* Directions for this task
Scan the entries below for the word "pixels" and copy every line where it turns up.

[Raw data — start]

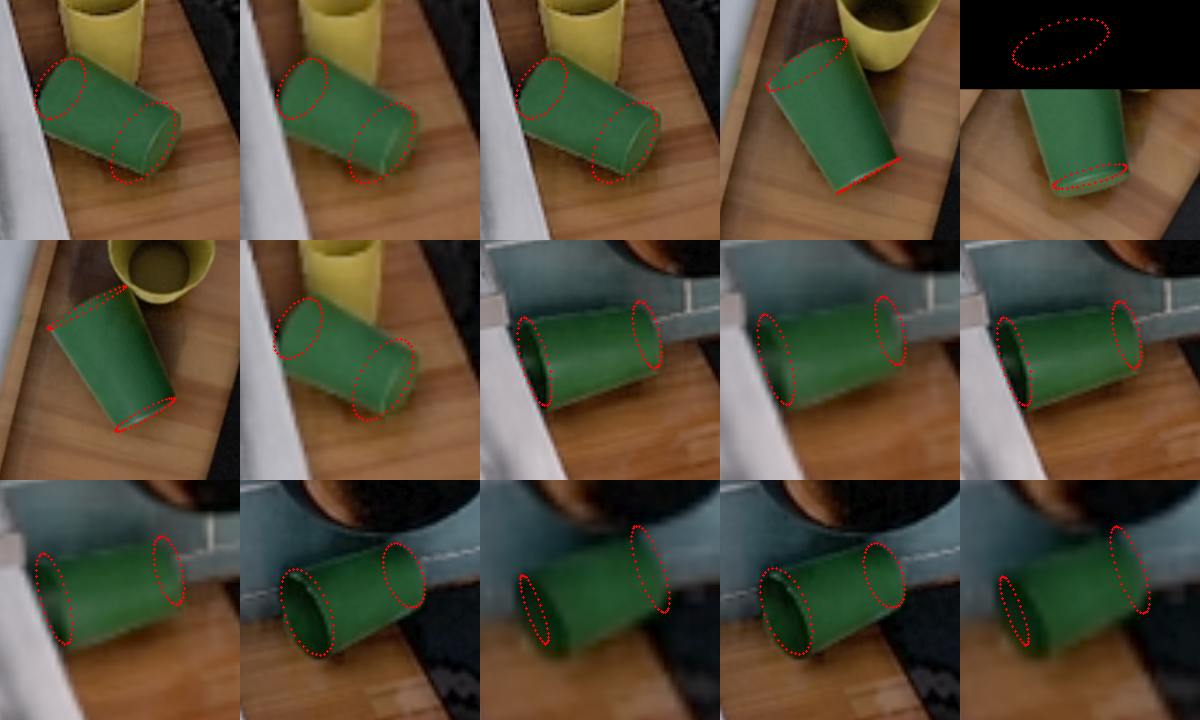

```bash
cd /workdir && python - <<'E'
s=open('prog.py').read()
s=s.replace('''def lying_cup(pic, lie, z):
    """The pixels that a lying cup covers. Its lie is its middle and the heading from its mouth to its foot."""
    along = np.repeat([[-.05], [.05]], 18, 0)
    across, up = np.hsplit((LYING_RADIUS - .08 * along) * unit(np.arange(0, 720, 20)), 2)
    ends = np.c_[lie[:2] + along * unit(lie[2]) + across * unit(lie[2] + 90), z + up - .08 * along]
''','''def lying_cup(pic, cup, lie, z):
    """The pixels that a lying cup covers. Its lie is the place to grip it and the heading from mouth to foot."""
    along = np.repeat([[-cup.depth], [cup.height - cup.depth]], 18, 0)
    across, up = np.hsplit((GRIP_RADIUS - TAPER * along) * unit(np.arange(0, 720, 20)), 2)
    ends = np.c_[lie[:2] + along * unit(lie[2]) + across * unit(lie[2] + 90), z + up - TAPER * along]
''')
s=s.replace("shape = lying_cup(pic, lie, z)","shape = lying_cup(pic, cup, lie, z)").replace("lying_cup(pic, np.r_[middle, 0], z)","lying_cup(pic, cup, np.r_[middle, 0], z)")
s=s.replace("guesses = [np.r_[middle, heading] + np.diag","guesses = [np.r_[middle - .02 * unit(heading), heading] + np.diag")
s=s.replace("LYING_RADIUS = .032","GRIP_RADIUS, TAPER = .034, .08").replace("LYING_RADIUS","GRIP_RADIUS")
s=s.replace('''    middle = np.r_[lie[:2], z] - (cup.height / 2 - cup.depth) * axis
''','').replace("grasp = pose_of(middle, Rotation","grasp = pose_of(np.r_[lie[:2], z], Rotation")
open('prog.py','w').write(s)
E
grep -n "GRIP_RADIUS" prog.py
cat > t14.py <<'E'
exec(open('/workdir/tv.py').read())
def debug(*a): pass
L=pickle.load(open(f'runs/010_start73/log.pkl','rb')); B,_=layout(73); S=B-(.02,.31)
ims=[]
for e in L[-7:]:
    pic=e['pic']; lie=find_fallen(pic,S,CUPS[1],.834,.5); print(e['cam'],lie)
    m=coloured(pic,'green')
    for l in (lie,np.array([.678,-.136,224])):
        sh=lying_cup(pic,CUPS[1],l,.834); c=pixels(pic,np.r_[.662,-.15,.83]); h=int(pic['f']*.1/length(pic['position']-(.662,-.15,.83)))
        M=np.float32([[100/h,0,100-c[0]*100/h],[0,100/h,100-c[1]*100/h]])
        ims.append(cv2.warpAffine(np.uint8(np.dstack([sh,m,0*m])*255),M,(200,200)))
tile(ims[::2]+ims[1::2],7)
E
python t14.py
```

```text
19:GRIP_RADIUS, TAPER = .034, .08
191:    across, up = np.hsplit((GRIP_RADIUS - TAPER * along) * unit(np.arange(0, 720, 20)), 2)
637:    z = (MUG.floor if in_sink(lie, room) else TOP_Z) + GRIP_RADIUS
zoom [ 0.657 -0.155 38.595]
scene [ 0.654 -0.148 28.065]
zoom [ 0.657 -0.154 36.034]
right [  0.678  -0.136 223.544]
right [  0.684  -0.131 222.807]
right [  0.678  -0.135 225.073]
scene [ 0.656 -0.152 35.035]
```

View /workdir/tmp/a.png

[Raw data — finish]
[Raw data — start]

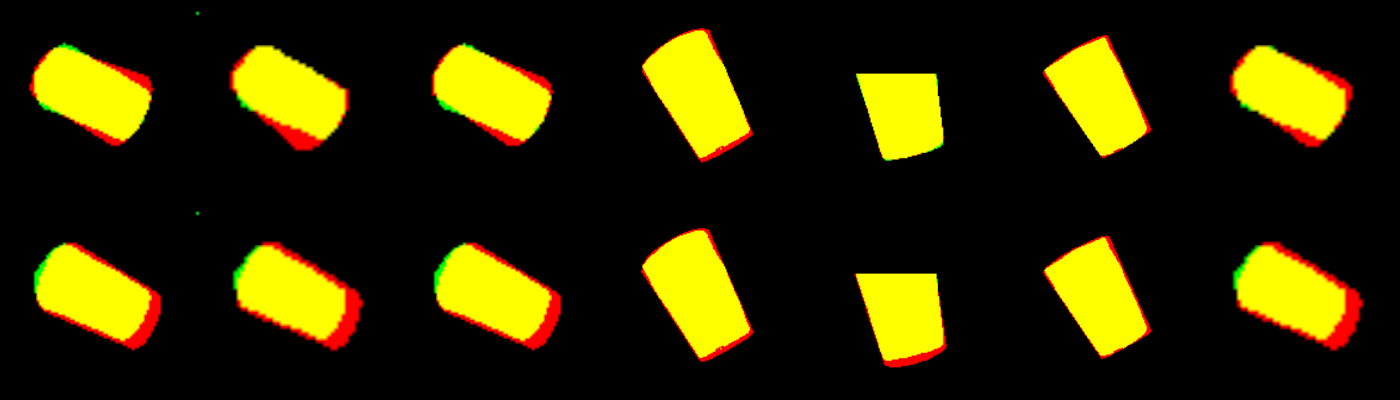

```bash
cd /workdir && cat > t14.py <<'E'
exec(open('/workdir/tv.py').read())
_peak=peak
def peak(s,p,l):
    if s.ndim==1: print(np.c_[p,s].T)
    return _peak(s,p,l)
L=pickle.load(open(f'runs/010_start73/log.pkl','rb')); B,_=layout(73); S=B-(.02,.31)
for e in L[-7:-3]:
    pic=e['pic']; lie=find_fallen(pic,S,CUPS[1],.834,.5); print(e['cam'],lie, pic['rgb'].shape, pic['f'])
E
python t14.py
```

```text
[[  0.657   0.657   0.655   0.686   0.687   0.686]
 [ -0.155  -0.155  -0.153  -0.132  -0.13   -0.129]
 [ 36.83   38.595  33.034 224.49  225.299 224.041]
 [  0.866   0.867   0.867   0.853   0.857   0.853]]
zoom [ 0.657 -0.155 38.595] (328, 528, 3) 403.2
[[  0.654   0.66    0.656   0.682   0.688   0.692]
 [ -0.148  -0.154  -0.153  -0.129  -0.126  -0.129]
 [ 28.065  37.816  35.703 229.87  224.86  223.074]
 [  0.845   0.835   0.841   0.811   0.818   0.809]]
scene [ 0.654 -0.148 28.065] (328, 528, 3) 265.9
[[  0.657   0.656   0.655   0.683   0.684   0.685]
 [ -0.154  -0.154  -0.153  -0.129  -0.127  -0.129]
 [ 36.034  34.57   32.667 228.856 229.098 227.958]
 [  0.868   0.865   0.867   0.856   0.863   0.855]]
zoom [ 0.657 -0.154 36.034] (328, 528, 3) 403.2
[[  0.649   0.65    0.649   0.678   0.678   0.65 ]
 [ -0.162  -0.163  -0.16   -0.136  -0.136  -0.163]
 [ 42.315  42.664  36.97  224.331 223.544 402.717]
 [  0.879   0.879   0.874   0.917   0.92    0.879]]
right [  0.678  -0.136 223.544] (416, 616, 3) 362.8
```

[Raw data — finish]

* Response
    """The pixels that a lying cup covers. Its lie is its middle and the heading from its mouth to its foot."""
    """The pixels that a lying cup covers. Its lie is the place to grip it and the heading from mouth to foot."""
        sh=lying_cup(pic,CUPS[1],l,.834); c=pixels(pic,np.r_[.662,-.15,.83]); h=int(pic['f']*.1/length(pic['position']-(.662,-.15,.83)))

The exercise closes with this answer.